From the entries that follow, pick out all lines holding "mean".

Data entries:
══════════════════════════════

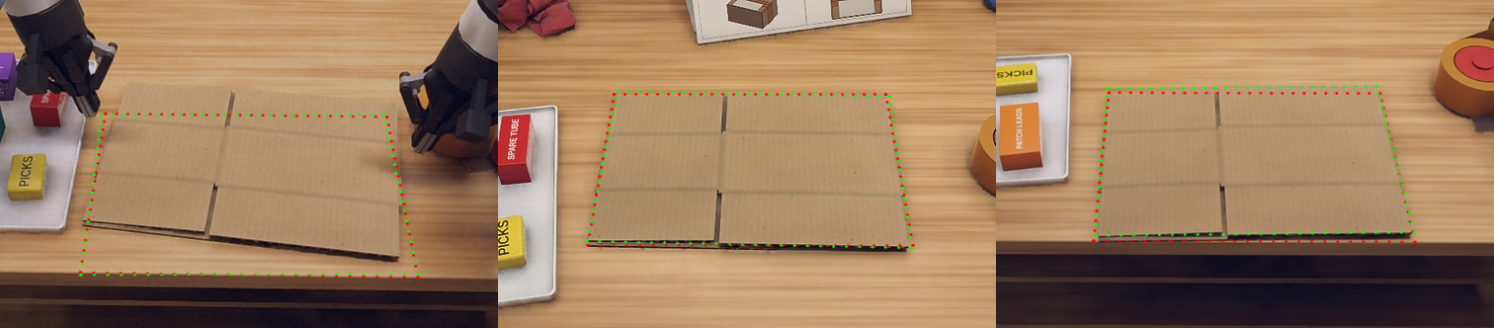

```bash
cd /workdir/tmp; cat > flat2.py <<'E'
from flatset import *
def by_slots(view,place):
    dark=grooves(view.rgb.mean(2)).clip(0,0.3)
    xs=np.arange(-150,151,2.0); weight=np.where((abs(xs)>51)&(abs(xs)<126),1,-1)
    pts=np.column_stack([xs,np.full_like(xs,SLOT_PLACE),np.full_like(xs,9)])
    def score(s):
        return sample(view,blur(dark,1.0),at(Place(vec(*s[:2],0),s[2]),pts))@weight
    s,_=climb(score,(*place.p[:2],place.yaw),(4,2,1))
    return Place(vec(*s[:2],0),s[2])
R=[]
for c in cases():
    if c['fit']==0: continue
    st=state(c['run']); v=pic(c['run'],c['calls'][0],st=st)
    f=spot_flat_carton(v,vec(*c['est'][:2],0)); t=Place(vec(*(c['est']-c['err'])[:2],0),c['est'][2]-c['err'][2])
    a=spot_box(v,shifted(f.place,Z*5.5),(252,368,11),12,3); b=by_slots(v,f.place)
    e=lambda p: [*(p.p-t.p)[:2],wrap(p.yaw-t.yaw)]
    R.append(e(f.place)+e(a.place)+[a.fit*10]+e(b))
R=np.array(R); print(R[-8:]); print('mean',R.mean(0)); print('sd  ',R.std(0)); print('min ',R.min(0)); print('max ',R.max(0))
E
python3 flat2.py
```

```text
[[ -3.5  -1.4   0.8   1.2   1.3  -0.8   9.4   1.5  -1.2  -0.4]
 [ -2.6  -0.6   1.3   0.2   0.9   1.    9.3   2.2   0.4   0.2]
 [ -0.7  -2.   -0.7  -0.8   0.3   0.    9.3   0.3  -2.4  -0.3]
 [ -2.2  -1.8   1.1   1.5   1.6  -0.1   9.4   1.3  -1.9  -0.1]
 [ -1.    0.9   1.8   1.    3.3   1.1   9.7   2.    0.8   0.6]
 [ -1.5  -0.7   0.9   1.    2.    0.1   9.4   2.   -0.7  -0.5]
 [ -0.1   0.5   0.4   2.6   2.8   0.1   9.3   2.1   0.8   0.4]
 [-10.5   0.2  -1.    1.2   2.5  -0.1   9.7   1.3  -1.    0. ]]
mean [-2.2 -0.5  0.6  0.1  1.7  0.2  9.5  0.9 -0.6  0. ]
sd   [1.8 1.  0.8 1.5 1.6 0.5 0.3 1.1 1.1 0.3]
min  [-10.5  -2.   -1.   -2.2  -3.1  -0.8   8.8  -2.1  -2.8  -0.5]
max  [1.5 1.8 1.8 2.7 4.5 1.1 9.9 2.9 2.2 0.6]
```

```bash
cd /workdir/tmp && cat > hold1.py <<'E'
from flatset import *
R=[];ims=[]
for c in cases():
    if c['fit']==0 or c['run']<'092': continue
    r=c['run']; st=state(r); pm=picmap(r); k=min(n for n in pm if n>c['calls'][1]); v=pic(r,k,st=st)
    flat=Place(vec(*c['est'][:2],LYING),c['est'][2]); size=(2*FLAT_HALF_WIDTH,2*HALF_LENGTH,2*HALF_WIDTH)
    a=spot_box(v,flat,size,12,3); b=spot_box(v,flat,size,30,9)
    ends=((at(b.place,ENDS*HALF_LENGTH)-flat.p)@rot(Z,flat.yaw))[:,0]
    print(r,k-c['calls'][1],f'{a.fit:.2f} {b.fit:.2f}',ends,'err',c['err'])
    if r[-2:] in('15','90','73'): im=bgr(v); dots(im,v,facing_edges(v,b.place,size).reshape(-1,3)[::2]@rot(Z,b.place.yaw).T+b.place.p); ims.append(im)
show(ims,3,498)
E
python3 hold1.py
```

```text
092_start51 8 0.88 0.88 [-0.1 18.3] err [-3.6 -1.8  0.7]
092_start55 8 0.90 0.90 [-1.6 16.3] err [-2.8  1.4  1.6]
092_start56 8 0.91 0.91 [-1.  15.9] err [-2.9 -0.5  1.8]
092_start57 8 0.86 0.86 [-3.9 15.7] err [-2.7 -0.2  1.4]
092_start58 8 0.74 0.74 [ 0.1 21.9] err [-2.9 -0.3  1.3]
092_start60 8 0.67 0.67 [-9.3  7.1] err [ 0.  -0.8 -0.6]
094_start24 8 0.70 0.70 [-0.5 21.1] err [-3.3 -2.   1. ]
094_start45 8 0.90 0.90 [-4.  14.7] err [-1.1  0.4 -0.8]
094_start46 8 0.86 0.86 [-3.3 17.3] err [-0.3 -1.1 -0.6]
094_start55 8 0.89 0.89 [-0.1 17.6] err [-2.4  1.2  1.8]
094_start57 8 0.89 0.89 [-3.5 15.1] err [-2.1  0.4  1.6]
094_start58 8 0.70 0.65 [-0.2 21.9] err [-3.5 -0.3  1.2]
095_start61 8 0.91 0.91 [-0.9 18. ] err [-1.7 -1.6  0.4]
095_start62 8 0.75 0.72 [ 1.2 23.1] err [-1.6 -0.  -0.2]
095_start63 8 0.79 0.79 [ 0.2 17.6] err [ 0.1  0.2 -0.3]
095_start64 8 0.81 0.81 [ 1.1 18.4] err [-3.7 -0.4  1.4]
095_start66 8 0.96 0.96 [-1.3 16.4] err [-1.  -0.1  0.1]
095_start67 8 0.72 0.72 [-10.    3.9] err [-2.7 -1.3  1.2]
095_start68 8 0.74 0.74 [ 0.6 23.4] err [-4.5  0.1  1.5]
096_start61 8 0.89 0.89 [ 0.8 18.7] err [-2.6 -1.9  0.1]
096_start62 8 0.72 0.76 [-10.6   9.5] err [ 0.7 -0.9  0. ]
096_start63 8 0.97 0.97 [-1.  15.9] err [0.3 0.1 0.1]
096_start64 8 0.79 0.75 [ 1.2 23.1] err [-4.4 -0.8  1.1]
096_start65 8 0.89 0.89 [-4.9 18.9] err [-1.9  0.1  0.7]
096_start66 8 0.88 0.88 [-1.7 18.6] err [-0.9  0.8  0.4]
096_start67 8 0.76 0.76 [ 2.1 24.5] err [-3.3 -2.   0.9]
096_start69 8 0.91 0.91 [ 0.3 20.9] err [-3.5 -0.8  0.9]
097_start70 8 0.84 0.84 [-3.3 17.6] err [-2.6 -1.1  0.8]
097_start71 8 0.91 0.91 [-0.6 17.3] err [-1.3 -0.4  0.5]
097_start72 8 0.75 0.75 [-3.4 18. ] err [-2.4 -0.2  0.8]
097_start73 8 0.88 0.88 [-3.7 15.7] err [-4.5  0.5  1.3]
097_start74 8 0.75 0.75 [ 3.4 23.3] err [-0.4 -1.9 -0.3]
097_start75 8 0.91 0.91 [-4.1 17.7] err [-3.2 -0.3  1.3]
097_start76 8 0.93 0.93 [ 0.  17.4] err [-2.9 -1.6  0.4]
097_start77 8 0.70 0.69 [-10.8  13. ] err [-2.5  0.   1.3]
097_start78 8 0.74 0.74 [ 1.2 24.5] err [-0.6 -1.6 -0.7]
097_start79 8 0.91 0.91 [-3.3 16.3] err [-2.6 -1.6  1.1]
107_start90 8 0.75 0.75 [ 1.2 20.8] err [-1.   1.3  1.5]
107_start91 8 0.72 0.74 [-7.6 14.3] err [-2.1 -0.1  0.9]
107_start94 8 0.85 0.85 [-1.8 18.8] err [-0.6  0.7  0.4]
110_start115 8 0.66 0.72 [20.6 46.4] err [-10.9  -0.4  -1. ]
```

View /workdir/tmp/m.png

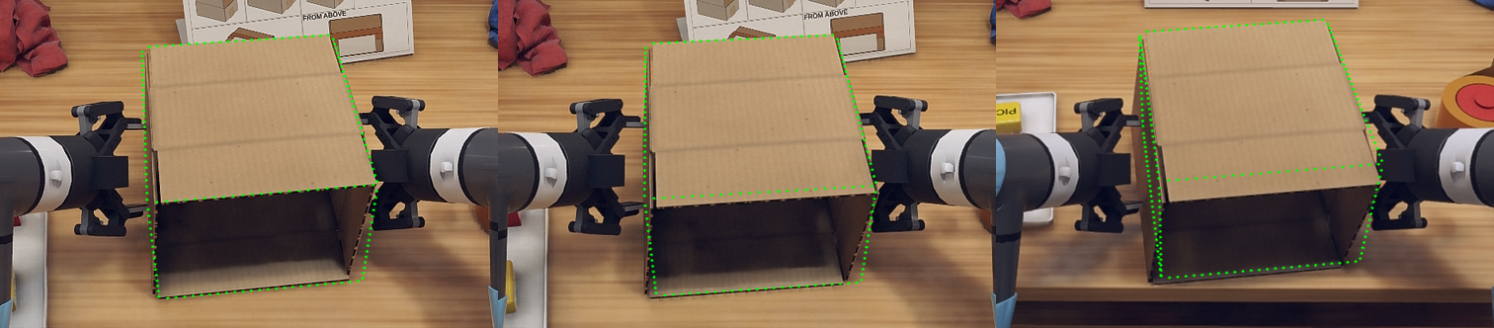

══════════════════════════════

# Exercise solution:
    dark=grooves(view.rgb.mean(2)).clip(0,0.3)
R=np.array(R); print(R[-8:]); print('mean',R.mean(0)); print('sd  ',R.std(0)); print('min ',R.min(0)); print('max ',R.max(0))
mean [-2.2 -0.5  0.6  0.1  1.7  0.2  9.5  0.9 -0.6  0. ]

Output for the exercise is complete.